A clear majority of Americans care about the humane treatment of animals and would switch to brands with higher welfare, which is evident from ten US states having passed farm animal welfare legislation. As a result, hundreds of companies have begun to make important progress by issuing public commitments to animal welfare in supply chains, including the Better Chicken Commitment to improve the treatment and breeding of chickens raised for meat, 100% cage-free policies to remove egg-laying hens from cruel battery cages, and ending gestation crate confinement of mother pigs. But public progress reporting and the implementation of those policies is crucial—when corporate commitments go unfulfilled, they lose their meaning, deceive consumers, and harm animals.

With a total market size of $45 billion, and employing more than half a million workers, the US foodservice provider industry is large and growing.
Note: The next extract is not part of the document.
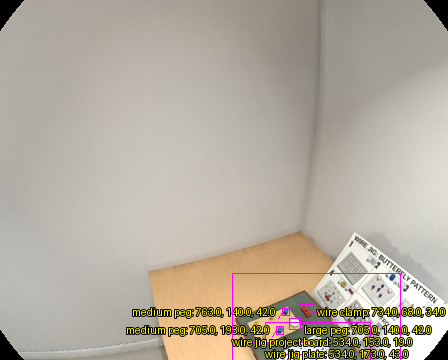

As unemployment rates decline, income levels rise, and consumers return to in-person gatherings, food service industry revenue is expected to rise in coming years. With that growth, animal welfare progress must be prioritized.
The full guide can be viewed at BetterFoodService.com. For more information and to take action against these industry practices, visit EndCages.com and StopBoilingBirdsAlive.com.

About The Humane League

The Humane League is a global nonprofit that exists to end the abuse of animals raised for food by influencing the policies of the world’s biggest companies, demanding legislation, and empowering others to take action and leave animals off their plates. Since its founding in 2005, The Humane League has focused on effectively ending the worst abuses in factory farming, securing strong animal welfare commitments from major foodservice providers, restaurants, food manufacturers and hospitality leaders around the world, changing the lives of billions of farm animals suffering every day.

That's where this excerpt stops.